Solve the characteristic equation

Next, we need to find the eigenvalues \(r_1\) and \(r_2\) of the matrix \(A\). To do this, we solve the characteristic equation: $$ \det(A - rI) = 0 $$ where \(I\) is the identity matrix. In this case, the characteristic equation is $$ \begin{vmatrix} a_{11}-r & a_{12} \\ a_{21} & a_{22}-r \end{vmatrix} = (a_{11}-r)(a_{22}-r) - a_{12}a_{21} = r^2 - pr + q = 0 $$ Using the given relations \(r_1r_2 = q\) and \(r_1+r_2=p\), we will find the behavior of the critical point \((0,0)\).
03

Analyze the critical point using eigenvalues

Now, let's analyze the critical point according to the conditions given in the problem statement: (a) Node if \(q>0\) and \(\Delta \geq 0\) If \(q>0\), then \(r_1r_2 > 0\). This implies that either both eigenvalues are positive or both eigenvalues are negative. Moreover, if \(\Delta \geq 0\), the eigenvalues are real.
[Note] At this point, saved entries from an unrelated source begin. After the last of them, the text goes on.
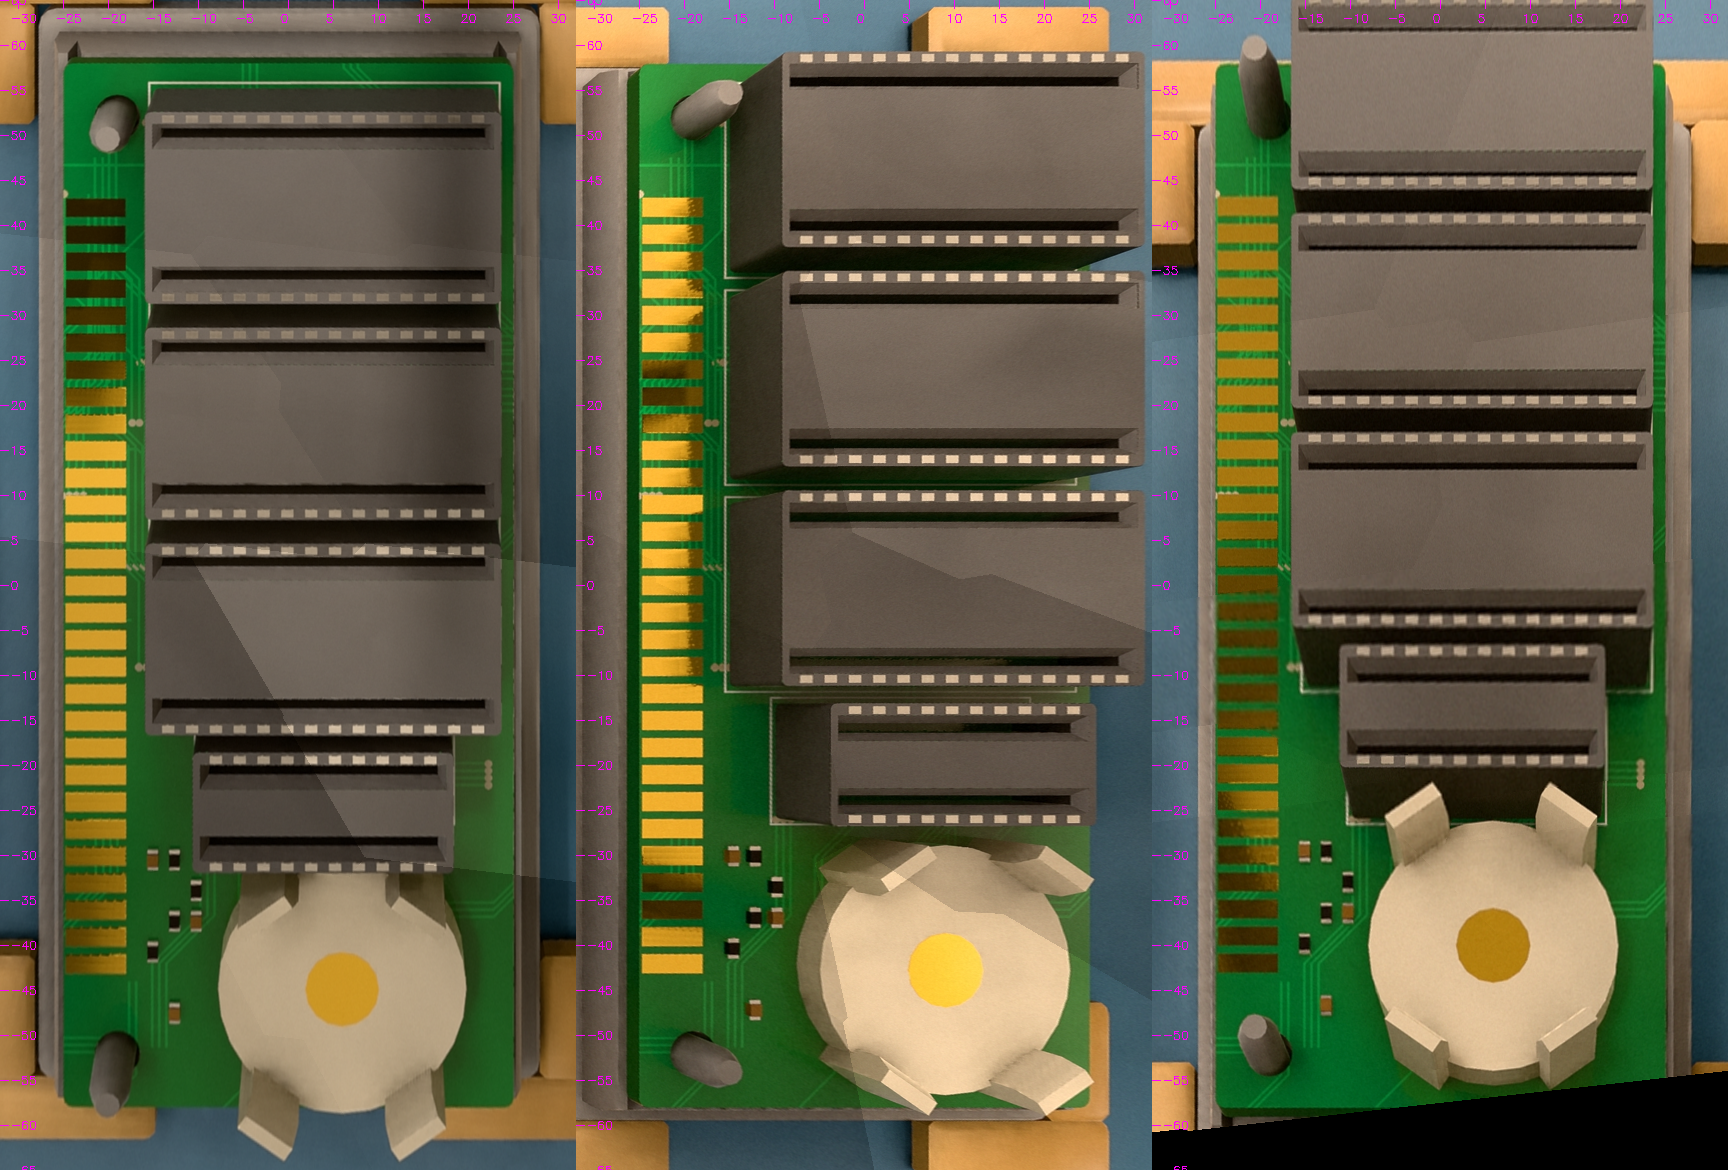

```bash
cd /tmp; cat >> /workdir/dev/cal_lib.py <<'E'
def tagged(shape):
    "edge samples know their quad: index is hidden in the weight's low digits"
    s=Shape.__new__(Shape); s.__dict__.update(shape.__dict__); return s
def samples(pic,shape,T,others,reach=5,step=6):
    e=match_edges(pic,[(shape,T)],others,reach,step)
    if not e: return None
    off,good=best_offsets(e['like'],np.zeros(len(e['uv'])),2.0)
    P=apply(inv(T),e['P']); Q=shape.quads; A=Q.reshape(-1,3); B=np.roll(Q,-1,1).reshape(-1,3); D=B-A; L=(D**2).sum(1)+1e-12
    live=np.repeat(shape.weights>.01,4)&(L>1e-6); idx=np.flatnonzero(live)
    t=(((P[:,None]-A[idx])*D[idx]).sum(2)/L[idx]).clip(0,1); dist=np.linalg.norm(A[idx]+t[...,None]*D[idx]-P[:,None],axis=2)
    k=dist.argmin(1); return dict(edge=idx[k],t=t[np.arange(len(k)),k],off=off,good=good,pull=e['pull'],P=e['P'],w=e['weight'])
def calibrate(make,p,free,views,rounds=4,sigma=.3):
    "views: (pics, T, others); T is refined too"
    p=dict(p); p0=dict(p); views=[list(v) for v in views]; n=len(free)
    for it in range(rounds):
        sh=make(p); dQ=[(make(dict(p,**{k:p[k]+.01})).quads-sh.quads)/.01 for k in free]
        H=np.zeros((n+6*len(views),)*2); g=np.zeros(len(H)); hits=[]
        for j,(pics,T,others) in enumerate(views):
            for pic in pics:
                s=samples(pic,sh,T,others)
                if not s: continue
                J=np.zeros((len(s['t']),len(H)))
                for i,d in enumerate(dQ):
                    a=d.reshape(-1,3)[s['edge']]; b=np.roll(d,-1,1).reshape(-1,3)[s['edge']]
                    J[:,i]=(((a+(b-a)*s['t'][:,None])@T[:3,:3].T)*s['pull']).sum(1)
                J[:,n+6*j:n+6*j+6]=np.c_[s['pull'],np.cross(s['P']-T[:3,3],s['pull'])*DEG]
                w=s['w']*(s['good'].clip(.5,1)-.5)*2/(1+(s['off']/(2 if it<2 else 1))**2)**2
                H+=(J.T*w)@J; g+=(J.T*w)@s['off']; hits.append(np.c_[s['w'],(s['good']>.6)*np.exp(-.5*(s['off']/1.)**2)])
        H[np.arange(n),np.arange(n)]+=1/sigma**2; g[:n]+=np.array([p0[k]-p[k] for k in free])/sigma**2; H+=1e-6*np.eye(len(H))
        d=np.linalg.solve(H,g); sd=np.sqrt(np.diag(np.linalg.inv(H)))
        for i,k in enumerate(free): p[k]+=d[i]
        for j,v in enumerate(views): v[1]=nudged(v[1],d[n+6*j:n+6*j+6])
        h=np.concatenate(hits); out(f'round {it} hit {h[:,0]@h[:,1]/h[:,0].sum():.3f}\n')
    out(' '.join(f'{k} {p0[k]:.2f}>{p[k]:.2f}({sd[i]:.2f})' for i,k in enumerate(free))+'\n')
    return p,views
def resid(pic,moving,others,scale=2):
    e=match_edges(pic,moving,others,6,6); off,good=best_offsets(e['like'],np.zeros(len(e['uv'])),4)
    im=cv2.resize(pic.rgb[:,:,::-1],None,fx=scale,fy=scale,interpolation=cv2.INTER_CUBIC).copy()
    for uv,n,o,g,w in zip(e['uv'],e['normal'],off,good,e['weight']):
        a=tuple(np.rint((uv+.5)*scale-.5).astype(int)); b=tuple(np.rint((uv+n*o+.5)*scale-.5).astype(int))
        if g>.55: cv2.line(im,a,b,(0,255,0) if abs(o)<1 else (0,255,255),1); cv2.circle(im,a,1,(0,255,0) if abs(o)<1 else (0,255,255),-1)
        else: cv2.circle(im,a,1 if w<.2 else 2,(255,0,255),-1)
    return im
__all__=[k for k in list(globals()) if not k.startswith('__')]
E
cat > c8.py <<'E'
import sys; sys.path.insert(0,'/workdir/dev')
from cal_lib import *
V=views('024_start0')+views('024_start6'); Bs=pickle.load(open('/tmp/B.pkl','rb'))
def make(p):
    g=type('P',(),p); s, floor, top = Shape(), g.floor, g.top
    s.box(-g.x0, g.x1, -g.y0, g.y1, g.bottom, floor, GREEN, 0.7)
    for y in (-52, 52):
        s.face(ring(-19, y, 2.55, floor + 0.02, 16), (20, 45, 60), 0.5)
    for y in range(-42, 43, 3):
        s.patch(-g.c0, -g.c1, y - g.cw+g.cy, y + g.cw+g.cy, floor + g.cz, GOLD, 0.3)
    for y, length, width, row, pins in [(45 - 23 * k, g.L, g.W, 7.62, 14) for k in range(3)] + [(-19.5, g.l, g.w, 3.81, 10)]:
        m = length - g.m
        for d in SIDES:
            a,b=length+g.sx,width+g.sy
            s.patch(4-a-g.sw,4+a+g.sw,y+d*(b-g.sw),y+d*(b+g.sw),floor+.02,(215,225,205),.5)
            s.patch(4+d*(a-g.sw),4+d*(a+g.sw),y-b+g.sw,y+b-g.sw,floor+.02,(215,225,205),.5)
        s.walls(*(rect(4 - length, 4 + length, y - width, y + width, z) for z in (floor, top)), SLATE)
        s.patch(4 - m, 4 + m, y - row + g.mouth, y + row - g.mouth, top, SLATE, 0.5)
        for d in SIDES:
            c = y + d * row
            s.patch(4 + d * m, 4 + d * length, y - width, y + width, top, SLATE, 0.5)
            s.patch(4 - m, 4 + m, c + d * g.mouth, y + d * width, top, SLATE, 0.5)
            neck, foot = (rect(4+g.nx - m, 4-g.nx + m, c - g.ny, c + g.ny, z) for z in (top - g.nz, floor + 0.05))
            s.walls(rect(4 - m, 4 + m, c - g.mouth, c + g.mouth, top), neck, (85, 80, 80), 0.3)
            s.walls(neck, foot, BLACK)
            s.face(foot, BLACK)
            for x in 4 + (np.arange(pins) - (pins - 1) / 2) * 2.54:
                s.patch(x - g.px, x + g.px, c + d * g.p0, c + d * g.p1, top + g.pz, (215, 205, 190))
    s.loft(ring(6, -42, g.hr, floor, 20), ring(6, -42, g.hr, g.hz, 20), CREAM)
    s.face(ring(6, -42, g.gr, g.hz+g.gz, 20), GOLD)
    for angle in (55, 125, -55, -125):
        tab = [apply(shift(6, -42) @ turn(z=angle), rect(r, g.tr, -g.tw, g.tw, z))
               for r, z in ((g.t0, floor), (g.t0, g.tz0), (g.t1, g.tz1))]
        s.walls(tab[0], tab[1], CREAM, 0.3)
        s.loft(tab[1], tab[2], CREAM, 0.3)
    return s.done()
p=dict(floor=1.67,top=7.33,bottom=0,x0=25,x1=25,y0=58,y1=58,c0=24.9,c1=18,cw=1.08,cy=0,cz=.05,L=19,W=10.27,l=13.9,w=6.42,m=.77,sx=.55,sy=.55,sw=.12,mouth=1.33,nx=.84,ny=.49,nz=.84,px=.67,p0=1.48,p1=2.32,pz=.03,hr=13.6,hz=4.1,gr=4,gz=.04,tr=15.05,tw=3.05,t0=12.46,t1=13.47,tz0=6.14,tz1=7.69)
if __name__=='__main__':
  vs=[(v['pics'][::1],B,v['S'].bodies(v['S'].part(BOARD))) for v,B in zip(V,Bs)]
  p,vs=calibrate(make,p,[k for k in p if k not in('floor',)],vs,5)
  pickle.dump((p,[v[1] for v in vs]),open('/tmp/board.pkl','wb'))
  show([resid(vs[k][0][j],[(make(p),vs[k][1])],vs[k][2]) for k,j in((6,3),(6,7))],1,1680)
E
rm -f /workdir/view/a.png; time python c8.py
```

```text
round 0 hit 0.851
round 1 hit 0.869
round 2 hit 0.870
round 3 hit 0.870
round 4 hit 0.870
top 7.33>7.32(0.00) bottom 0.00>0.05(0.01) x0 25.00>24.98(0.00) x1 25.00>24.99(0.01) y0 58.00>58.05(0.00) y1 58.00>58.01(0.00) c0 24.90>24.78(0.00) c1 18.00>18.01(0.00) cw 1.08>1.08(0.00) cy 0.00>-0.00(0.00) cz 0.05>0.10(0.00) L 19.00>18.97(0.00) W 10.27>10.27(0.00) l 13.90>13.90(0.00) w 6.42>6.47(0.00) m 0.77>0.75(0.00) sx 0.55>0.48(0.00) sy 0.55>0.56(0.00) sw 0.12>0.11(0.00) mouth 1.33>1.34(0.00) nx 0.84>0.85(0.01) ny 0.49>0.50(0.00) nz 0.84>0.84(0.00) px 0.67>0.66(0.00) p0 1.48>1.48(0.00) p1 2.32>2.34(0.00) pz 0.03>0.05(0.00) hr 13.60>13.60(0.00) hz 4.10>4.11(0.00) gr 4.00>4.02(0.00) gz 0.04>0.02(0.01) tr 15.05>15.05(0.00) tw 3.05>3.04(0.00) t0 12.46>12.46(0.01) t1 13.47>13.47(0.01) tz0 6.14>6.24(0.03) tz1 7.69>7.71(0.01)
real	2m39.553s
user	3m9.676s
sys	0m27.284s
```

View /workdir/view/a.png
Therefore, the critical point \((0,0)\) is a node because the solutions either move away from or towards the critical point in every direction. (b) Saddle point if \(q<0\) If \(q<0\), then \(r_1r_2 < 0\). This means that one eigenvalue is positive and one is negative, making the critical point a saddle point because the solutions move away from the critical point in one direction and towards it in another direction. (c) Spiral point if \(p \neq 0\) and \(\Delta<0\) If \(p\neq 0\) and \(\Delta < 0\), the eigenvalues are complex conjugates with non-zero real parts. This makes the critical point a spiral point because the solutions move away or towards the critical point in a spiral pattern. (d) Center if \(p=0\) and \(q>0\) If \(p=0\) and \(q>0\), the eigenvalues are purely imaginary (\(r_1 = ai\) and \(r_2 = -ai\) for some real number \(a\)). This results in the critical point being a center because the solutions move around it along closed curves.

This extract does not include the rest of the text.